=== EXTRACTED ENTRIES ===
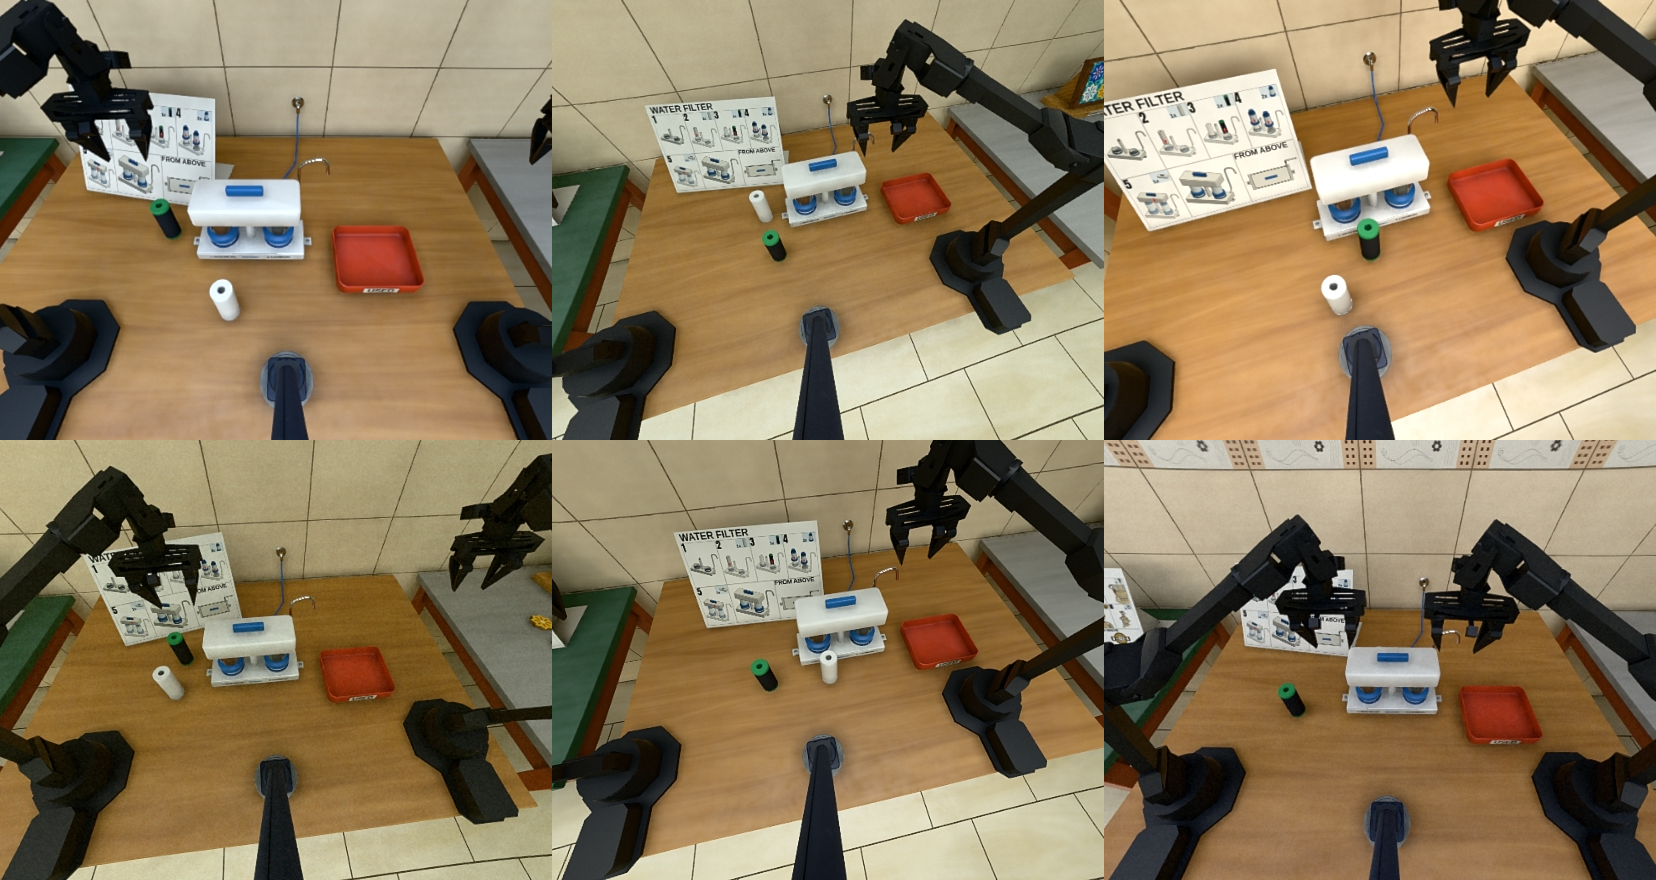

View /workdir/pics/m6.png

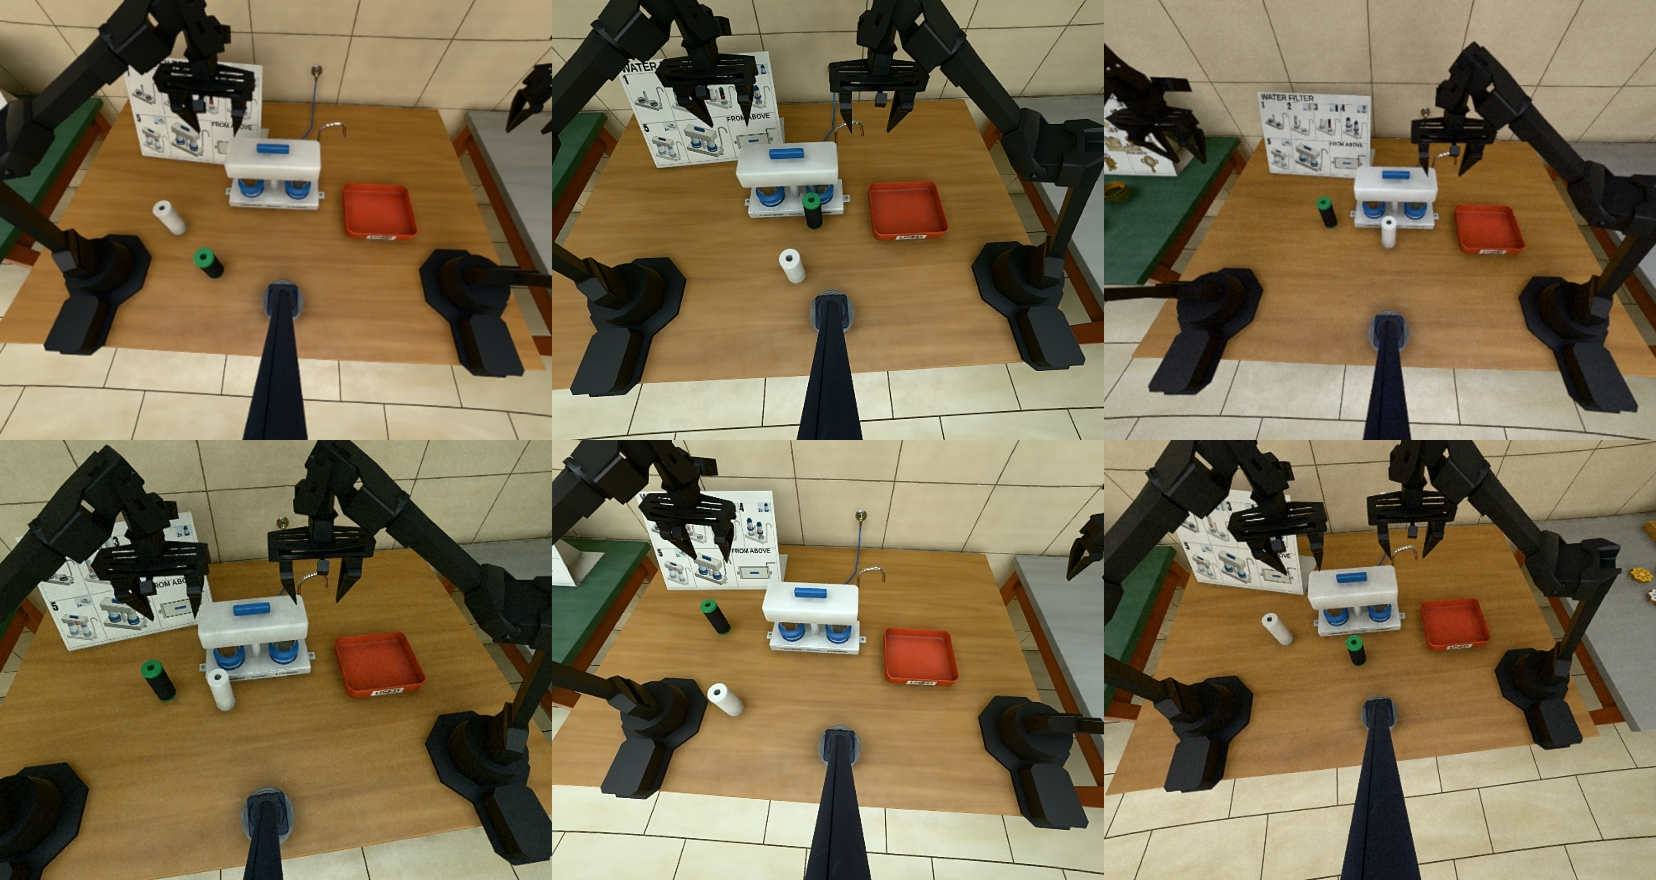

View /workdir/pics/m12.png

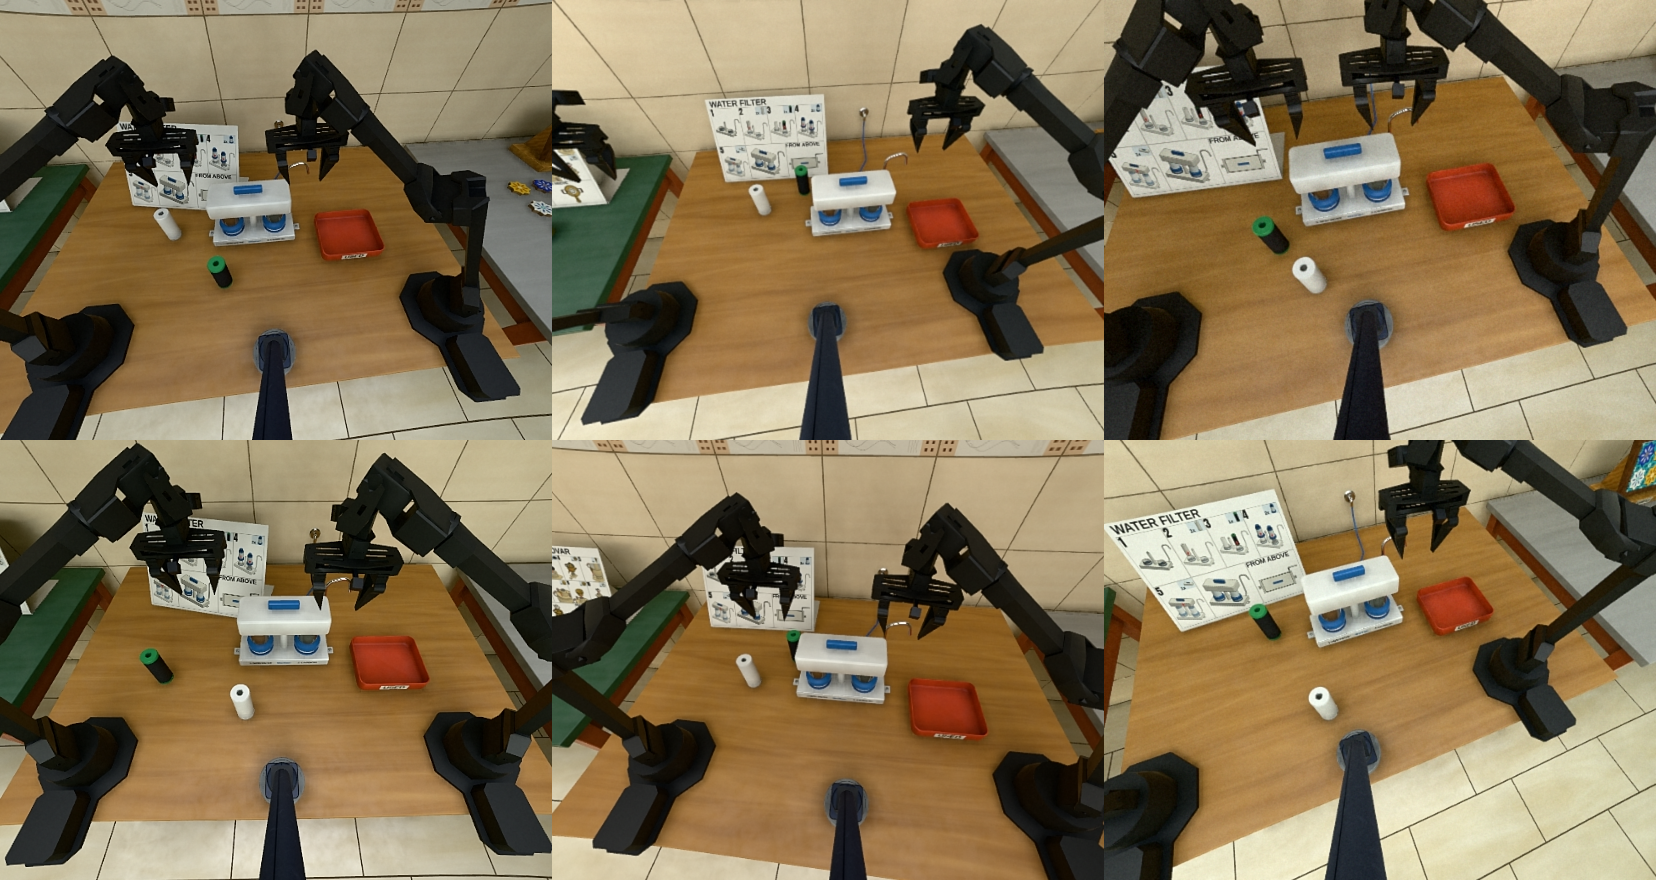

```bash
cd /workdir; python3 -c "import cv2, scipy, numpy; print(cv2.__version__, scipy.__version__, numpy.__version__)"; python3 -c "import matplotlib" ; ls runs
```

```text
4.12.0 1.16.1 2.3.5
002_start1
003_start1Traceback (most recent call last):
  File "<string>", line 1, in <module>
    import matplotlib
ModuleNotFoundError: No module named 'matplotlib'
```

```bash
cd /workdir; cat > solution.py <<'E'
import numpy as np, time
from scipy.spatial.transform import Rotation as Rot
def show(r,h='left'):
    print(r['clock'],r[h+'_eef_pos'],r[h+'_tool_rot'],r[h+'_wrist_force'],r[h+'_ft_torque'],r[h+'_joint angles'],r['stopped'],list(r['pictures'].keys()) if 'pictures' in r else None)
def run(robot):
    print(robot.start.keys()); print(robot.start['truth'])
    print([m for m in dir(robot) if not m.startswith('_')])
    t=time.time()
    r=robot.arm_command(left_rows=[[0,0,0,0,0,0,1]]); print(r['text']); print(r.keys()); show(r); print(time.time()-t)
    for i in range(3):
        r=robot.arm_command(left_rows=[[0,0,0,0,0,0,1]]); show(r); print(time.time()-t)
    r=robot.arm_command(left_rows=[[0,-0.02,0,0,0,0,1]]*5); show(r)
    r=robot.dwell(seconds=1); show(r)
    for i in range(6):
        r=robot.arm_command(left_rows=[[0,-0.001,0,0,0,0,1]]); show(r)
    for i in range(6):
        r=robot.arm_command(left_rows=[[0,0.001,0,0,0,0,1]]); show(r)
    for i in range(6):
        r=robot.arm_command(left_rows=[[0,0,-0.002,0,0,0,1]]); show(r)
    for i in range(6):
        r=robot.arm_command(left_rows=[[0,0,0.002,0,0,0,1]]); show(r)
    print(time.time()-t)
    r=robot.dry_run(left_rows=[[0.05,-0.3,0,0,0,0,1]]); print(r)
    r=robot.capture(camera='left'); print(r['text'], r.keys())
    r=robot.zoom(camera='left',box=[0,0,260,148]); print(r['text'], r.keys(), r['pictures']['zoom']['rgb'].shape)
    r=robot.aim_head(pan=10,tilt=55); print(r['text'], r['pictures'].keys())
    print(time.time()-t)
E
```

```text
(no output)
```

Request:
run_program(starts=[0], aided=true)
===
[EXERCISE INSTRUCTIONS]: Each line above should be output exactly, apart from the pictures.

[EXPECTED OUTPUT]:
View /workdir/pics/m6.png


View /workdir/pics/m12.png


```bash
cd /workdir; python3 -c "import cv2, scipy, numpy; print(cv2.__version__, scipy.__version__, numpy.__version__)"; python3 -c "import matplotlib" ; ls runs
```

```text
4.12.0 1.16.1 2.3.5
002_start1
003_start1Traceback (most recent call last):
  File "<string>", line 1, in <module>
    import matplotlib
ModuleNotFoundError: No module named 'matplotlib'
```

```bash
cd /workdir; cat > solution.py <<'E'
import numpy as np, time
from scipy.spatial.transform import Rotation as Rot
def show(r,h='left'):
    print(r['clock'],r[h+'_eef_pos'],r[h+'_tool_rot'],r[h+'_wrist_force'],r[h+'_ft_torque'],r[h+'_joint angles'],r['stopped'],list(r['pictures'].keys()) if 'pictures' in r else None)
def run(robot):
    print(robot.start.keys()); print(robot.start['truth'])
    print([m for m in dir(robot) if not m.startswith('_')])
    t=time.time()
    r=robot.arm_command(left_rows=[[0,0,0,0,0,0,1]]); print(r['text']); print(r.keys()); show(r); print(time.time()-t)
    for i in range(3):
        r=robot.arm_command(left_rows=[[0,0,0,0,0,0,1]]); show(r); print(time.time()-t)
    r=robot.arm_command(left_rows=[[0,-0.02,0,0,0,0,1]]*5); show(r)
    r=robot.dwell(seconds=1); show(r)
    for i in range(6):
        r=robot.arm_command(left_rows=[[0,-0.001,0,0,0,0,1]]); show(r)
    for i in range(6):
        r=robot.arm_command(left_rows=[[0,0.001,0,0,0,0,1]]); show(r)
    for i in range(6):
        r=robot.arm_command(left_rows=[[0,0,-0.002,0,0,0,1]]); show(r)
    for i in range(6):
        r=robot.arm_command(left_rows=[[0,0,0.002,0,0,0,1]]); show(r)
    print(time.time()-t)
    r=robot.dry_run(left_rows=[[0.05,-0.3,0,0,0,0,1]]); print(r)
    r=robot.capture(camera='left'); print(r['text'], r.keys())
    r=robot.zoom(camera='left',box=[0,0,260,148]); print(r['text'], r.keys(), r['pictures']['zoom']['rgb'].shape)
    r=robot.aim_head(pan=10,tilt=55); print(r['text'], r['pictures'].keys())
    print(time.time()-t)
E
```

```text
(no output)
```

Request:
run_program(starts=[0], aided=true)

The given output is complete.